The war of words over cyber attacks escalated this week with an official Chinese newspaper branding the US "the real hacking empire", two days after the Pentagon explicitly accused China of spying on the computer networks of US companies and government agencies.
The US Defense Department on Monday issued a report entitled 2013 Military and Security Developments Involving the People's Republic of China. Annual Pentagon reports on Chinese military development have been mandated by Congress since 2000.
On Wednesday, the People's Daily published a commentary which said the United States, by promoting the notion of a Chinese military threat, was trying to "sow discord" between China and neighboring countries in an effort to "contain China and profit from it".
"As we all know, the United States is the real 'hacking empire' and has an extensive espionage network," the newspaper said.
It accused the US of operating an extensive espionage network that targets both adversaries and allies, and it said the nation's intelligence gathering extends across political, military, scientific, technological and business fields.
The commentary described the large US investment in cyber-warfare capabilities and said the country has a 50,000-member "cyber army".
"To establish military hegemony on the Internet by repeatedly smearing other countries is a dangerous and wrong path to take and will ultimately end up in shooting themselves in the foot," the paper said.
In Beijing, a Foreign Ministry spokeswoman on Tuesday described the US defense report — issued the same day — as "irresponsible" and "groundless".
Also on Wednesday, the People's Liberation Army Daily ridiculed the Pentagon report as "sloppy work" that was based on "sheer speculation by netizens chatting on Chinese military websites".
It accused the US of "trumpeting China's military threat to promote its domestic interest groups and arms dealers", adding that it expects "US arms manufacturers are gearing up to start counting their money".
Washington has issued stern public rebukes over alleged Chinese cyber attacks since a report by the private Internet security-software provider Mandiant Corp was released in February. The company accused China's government of sponsoring a secret military unit in Shanghai that had repeatedly breached the networks of over 100 Western — mostly US — businesses, and stole data from them.
For the past two months, "Chinese cyber attack" has become a catch phrase for US media and think tanks.
China has insisted that it doesn't condone hacking and that it is the victim of hacking attacks, most of which it says emanate from the US. The Ministry of National Defense has released data that it says support this assertion.
After a trip to Beijing in April, US Secretary of State John Kerry said Washington and Beijing would form a working group on cyber security.
On Thursday, Ren Zhengfei, founder and CEO of Huawei Technologies Co, defended the Chinese company in the face of US cyber security claims.
"Huawei has no connection to the cyber security issue the US has encountered in the past, current and future," Ren was quoted as telling reporters in New Zealand.
The telecommunications networking gear that Huawei makes "is almost nonexistent in networks currently running in the US", he said. "We have never sold any key equipment to major US carriers, nor have we sold any equipment to any US government agency."

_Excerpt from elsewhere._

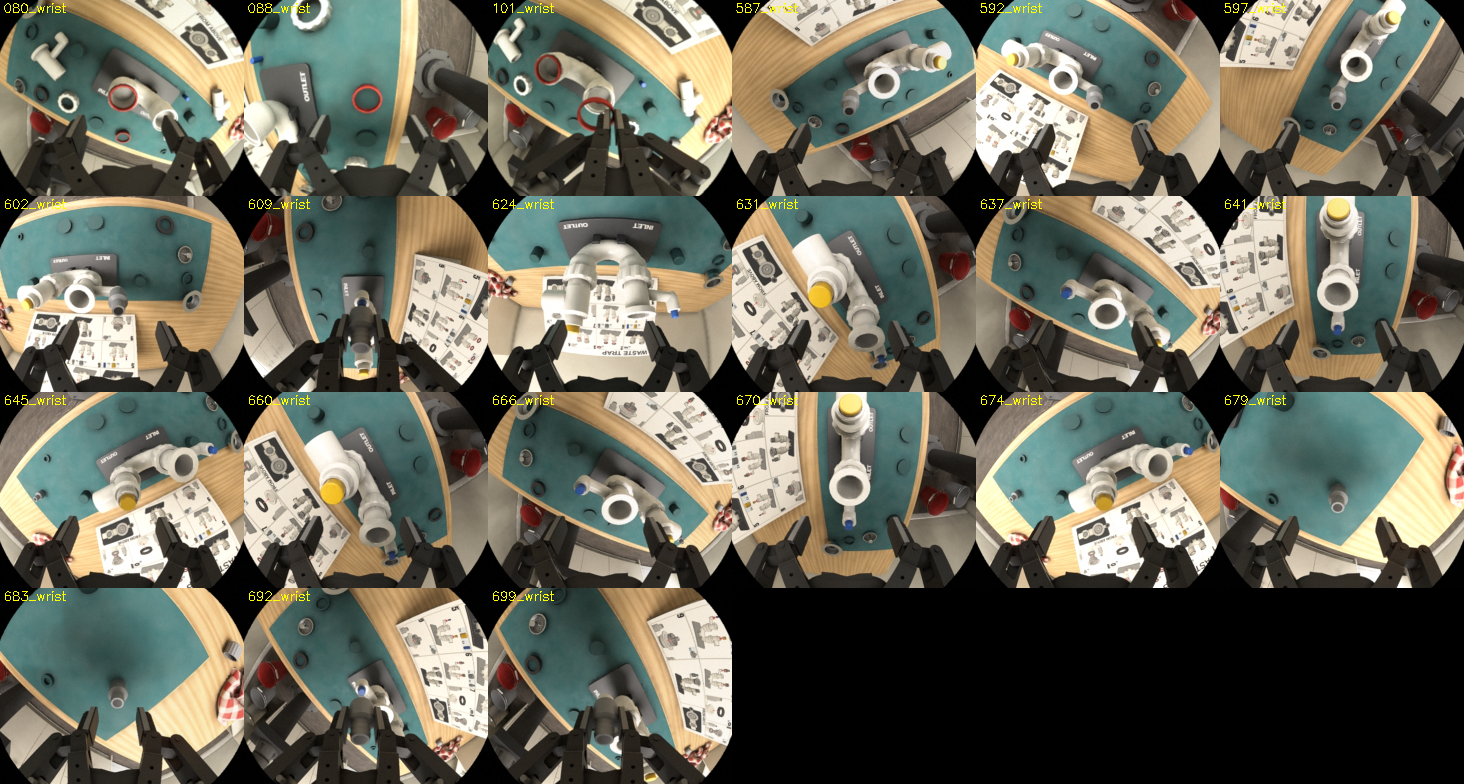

A report last October by two members of the US House of Representatives Intelligence Committee charged that Huawei and its competitor ZTE Corp posed a potential threat to US national security.
Much of the House committee's claims stem from the two companies' alleged links to China's army and government. Ren had already left the army by the time he founded the company in 1987.
Rick Falkvinge, a Swedish tech entrepreneur and politician, said Washington "needs to clean up its own act before trying to assert the moral high ground over the Chinese for their alleged hack attacks on the US".
In an opinion essay on Wednesday on the website of Russia Today, a Russian government-funded media outlet, Falkvinge, described the US accusations as "hypocritical and posturing".
He said the US-led Echelon program, a system to intercept communications, is used by the US not only for military purposes but also to give US industries "the upper hand in purely industrial applications, in competition with international counterparts".
Falkvinge said that so far only two countries are known to have used hacking militarily: the US and Israel, in what is believed to have been a joint attack on Iran's nuclear facilities.